It's one more thing, I'm strong and getty.
Speaker 2 (00:06):
One more thing. Oh that's quite a claim.
Speaker 1 (00:10):
And yeah, that's saying something because we regularly put very
very little effort into this, I mean astonishingly little.
Speaker 2 (00:19):
Effort, and yet it is often delightful.
Speaker 1 (00:23):
All I did was go to uh shower thoughts on
the Reddit and pick up a whole bunch of them,
and we'll go through either laugh or be interested or not.
Speaker 2 (00:31):
Well. It used to be a regular feature on the show.
We enjoyed it so much.
Speaker 1 (00:34):
It's pretty good. Do you ever Do you spend much
time on Reddit.
Speaker 3 (00:38):
Every I mean every now and then, But I don't
really understand the whole thread way that that works, honest with.
Speaker 1 (00:45):
You interesting, whatever you're interested in, there are Reddit threads
about it, I mean, and it's uh and you know
you can and then you can have them listed as
the most recent, the most interesting and recent, the top
this week, this month, this year, of all time. And
I do that regularly, Like like, I don't just pick
(01:06):
one random. I'm a Hemingway guy. So if I go
to the Hemingway Reddit thread, I could pick you know,
top all time and see a list of almost guaranteed
to be fascinating threads about Ernest Hemingway. Huh, just whatever
you pick anything, sports, music, cooking, the shoes you like
to wear, anything.
Speaker 3 (01:24):
I need to play with it more.
Speaker 2 (01:27):
Yeah, I probably do too, although there's only so much
time in the day. There are a and g threads
of various sorts too.
Speaker 1 (01:33):
But if you want to research something like if you're
interested in buying a lawnmower, I mean you can. You
can go on there and get all tons of information
about it. I mean, there's practically anything anyway. This is
something called shower thoughts, and it's just clever little sayings
or jokes. I just picked them from the last month observation.

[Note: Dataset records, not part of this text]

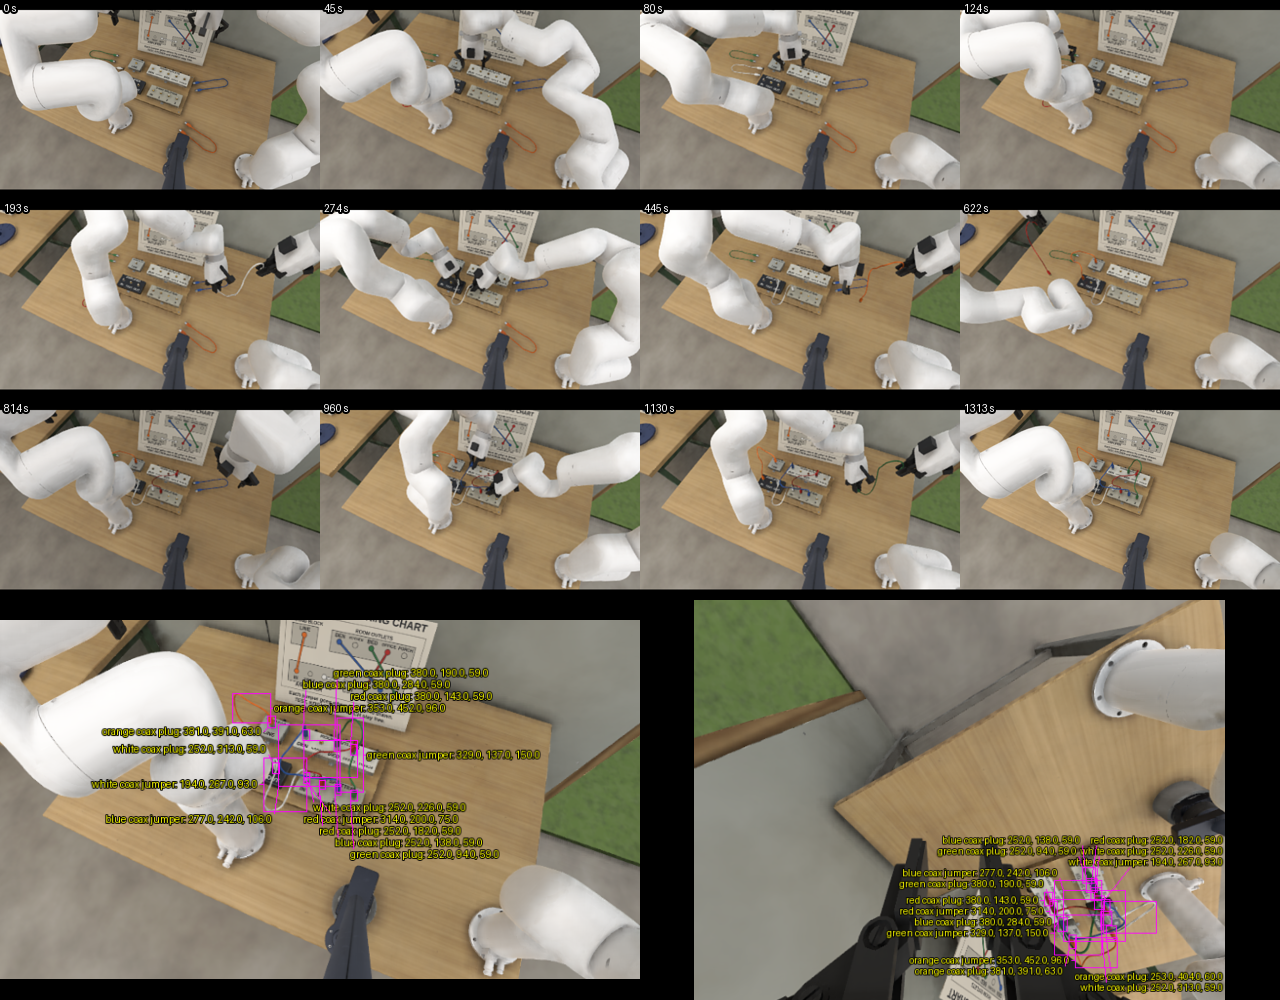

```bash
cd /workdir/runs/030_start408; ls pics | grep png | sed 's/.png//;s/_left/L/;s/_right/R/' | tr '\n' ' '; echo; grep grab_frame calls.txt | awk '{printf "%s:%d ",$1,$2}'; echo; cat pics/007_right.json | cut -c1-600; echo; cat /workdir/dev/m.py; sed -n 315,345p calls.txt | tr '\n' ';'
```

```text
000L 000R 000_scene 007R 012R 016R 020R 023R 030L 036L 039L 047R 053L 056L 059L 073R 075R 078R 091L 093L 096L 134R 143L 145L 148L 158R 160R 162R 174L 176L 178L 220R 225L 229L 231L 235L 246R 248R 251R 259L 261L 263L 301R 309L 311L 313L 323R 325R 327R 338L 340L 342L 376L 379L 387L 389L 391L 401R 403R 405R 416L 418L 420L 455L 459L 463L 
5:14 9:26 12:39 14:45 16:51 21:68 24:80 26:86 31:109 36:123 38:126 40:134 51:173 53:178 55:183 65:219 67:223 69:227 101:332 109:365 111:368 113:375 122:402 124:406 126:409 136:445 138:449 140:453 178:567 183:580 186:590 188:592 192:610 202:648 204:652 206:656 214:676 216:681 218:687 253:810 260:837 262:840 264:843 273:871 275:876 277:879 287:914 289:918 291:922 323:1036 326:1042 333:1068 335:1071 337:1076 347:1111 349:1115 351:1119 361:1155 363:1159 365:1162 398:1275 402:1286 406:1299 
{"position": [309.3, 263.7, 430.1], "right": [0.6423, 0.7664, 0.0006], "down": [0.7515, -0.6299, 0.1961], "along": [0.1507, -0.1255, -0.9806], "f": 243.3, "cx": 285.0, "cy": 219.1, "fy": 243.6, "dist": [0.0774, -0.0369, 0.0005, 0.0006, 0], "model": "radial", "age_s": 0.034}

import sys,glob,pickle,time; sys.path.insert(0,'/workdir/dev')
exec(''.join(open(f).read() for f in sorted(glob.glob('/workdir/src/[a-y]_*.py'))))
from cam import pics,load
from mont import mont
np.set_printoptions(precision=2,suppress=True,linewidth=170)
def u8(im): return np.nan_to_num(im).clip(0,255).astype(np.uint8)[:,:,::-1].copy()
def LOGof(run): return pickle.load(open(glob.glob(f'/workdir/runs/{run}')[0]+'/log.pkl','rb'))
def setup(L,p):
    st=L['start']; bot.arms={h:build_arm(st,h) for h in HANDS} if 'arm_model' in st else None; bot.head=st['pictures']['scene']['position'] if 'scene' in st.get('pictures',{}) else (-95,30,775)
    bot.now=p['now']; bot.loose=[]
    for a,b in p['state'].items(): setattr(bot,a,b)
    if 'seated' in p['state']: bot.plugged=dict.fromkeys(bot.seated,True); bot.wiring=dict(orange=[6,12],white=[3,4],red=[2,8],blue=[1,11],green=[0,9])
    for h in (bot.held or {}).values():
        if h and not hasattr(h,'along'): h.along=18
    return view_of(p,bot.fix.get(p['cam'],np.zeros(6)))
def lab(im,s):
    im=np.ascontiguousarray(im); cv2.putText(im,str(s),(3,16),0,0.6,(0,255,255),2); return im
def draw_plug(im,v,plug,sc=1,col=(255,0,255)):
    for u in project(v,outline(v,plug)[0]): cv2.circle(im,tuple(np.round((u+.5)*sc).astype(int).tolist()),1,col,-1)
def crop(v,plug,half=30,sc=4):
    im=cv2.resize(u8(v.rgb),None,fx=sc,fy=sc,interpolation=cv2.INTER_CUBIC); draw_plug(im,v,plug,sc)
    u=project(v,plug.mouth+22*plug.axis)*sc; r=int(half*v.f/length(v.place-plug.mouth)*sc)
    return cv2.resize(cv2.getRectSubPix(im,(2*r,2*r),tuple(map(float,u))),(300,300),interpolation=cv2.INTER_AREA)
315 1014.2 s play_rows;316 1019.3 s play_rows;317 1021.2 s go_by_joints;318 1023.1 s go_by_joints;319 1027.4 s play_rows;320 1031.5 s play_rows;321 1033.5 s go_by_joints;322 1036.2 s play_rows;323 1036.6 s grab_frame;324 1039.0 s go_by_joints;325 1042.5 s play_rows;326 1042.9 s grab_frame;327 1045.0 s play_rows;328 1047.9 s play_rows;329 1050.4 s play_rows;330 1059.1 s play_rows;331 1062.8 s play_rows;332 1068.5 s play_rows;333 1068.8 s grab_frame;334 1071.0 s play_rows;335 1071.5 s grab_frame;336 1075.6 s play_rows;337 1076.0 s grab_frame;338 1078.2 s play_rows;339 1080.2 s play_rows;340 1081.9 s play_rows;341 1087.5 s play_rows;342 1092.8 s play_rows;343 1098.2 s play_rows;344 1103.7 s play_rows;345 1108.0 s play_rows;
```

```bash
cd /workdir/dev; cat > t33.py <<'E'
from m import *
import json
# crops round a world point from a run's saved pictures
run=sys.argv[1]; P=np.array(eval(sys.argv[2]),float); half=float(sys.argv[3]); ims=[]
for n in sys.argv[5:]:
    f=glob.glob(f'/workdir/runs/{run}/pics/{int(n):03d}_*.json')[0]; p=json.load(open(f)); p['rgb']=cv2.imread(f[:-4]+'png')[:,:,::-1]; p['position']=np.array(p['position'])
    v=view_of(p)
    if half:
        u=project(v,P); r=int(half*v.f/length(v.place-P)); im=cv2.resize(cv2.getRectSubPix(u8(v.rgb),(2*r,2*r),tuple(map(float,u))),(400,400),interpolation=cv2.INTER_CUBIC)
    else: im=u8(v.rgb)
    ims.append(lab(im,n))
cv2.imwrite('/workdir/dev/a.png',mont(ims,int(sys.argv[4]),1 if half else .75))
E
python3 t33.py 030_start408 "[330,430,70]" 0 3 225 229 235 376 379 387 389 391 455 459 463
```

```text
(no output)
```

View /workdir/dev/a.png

Institutions can't save money using thin toilet paper, you know.
(01:55):
This is a big one with me. Drives me crazy.
The toilet paper they have work or in a bank
or something like that. Institutions can't actually save when he
using thin toilet paper. Everyone just doubles or triples up
the amount used each time. That is true, So just
buy the thicker good kind in the first place.
Speaker 3 (02:12):
Ah, Jack not a fan of the single ply Oh.
Speaker 1 (02:17):
It's so it's so nothing. It's amazing it even still exists.
It's like it's like the imagination of toilet paper. It's
so thin.
Speaker 2 (02:24):
Sometimes well, as you know, I have a bidet seat
at home, and when I'm in an office building, for instance,
I just clamber up onto the sink. I've had to
work on my flights a buildy.
Speaker 1 (02:34):
I know I've walked in when he's doing that.
Speaker 3 (02:36):
It's horrific, okay, And yet refreshing your mind is creating pictures.
Speaker 2 (02:41):
I don't want.
Speaker 1 (02:43):
The new house I live and has a bi day,
and I haven't taken the time to even look into
how you use it or anything.
Speaker 2 (02:48):
An actual bidet or like the bidet toilet seat, I
don't know the difference. An actual bidet is a separate thing.
Speaker 1 (02:55):
Oh no, it's a bedet toilet seat then, But it's
got a bunch of nozzles and equipment and stuff.
Speaker 2 (02:58):
Oh yeah, it's all about the nozzles, Michael, and the
water pressure.
Speaker 1 (03:04):
And yeah, exactly, and temperature of course, another shower thought.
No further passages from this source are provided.